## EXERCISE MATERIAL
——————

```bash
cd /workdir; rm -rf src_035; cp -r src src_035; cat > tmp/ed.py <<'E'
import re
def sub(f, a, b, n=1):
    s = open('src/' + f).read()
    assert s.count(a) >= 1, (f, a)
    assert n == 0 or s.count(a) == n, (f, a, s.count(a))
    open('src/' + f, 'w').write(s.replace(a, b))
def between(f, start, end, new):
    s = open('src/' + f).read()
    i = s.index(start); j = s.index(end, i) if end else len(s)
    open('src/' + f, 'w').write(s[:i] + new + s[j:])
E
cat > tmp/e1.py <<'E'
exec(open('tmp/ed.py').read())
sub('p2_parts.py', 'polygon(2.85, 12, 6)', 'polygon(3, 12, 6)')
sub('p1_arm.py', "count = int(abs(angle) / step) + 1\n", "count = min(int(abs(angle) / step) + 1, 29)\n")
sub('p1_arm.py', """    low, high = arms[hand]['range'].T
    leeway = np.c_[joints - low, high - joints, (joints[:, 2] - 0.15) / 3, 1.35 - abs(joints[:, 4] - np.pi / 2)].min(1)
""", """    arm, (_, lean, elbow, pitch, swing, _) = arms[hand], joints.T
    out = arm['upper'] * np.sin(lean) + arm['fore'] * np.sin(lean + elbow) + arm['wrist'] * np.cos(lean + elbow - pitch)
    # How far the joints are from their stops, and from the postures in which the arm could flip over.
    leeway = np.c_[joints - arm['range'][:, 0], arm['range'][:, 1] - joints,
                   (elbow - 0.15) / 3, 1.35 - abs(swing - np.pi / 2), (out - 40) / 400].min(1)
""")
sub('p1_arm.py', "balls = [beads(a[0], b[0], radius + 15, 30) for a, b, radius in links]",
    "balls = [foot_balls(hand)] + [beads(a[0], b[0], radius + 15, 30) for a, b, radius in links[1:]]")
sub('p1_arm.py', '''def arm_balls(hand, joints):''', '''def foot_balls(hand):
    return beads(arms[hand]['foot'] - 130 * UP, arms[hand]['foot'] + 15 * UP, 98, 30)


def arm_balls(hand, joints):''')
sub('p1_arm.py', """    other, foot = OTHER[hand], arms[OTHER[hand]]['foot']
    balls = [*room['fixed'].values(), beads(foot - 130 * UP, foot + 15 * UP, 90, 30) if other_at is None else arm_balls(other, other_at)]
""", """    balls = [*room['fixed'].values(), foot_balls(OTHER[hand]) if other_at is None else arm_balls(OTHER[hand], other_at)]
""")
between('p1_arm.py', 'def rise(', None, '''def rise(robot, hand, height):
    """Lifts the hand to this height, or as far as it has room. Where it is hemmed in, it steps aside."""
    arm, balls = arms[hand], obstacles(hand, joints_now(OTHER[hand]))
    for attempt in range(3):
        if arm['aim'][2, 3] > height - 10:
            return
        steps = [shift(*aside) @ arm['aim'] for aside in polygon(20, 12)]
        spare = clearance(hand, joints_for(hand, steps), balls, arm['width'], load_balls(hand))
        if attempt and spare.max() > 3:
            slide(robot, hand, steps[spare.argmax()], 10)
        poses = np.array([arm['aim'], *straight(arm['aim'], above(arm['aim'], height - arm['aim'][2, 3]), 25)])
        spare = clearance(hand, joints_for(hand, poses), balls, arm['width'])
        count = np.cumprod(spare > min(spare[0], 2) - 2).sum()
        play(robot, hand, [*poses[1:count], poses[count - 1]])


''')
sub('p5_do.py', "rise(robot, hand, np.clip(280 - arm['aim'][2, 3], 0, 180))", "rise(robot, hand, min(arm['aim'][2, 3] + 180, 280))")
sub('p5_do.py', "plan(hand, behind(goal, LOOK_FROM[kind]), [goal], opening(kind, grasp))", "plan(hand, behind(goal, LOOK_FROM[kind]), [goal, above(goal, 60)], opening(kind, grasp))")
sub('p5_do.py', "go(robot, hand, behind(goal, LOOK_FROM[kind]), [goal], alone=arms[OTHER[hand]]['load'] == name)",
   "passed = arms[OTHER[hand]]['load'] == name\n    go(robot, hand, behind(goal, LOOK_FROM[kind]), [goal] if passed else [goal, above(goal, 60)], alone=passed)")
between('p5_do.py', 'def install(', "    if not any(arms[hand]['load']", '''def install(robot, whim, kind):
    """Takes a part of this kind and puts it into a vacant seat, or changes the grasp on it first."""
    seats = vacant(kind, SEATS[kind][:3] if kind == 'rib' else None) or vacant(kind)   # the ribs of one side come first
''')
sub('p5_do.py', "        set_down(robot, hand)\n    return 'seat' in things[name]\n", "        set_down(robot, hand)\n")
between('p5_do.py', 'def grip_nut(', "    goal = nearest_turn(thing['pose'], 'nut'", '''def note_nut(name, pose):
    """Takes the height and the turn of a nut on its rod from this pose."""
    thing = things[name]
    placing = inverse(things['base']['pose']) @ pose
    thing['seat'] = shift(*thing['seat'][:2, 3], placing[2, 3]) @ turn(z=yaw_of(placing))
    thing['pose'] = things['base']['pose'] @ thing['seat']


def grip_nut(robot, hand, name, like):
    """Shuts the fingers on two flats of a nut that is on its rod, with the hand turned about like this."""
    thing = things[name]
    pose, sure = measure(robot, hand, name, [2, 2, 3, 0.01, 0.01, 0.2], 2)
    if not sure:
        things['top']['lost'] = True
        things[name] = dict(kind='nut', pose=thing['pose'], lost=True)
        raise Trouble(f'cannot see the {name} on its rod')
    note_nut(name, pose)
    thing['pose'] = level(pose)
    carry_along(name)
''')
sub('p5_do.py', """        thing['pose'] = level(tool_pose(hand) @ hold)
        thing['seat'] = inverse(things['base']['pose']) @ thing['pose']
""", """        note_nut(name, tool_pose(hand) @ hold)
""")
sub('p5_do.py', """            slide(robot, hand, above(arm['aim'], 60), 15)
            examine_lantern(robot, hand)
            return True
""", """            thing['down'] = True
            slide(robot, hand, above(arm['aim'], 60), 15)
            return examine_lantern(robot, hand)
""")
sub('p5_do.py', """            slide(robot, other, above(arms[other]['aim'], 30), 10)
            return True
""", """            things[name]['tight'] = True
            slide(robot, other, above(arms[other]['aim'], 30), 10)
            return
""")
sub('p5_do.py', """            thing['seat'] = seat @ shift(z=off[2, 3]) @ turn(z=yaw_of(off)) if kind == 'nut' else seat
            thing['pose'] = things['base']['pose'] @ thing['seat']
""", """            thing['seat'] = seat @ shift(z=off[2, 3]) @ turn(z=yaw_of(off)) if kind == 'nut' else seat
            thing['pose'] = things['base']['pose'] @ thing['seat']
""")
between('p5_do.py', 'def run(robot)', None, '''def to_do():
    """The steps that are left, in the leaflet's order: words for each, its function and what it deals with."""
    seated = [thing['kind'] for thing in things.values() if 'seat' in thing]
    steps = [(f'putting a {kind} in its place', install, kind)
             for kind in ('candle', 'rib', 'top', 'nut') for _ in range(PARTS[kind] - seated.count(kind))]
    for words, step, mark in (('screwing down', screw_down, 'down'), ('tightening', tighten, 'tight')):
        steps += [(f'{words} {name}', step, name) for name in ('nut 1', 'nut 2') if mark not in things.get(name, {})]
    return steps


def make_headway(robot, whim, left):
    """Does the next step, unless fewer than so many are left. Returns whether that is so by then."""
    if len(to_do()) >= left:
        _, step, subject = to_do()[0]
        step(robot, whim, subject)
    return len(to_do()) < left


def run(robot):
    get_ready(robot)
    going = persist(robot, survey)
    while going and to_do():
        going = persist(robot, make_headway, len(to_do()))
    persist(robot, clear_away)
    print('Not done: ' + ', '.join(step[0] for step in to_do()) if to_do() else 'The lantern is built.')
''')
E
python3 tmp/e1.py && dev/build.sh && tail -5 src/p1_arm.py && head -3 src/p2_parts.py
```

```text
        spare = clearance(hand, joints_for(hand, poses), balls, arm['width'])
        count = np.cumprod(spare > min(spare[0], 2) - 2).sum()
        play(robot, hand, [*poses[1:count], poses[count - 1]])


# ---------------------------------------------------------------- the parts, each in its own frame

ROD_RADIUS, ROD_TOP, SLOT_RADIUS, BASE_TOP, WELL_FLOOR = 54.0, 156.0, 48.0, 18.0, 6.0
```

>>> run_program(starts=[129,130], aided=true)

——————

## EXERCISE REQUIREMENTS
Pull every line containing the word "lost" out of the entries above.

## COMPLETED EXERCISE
        things['top']['lost'] = True
        things[name] = dict(kind='nut', pose=thing['pose'], lost=True)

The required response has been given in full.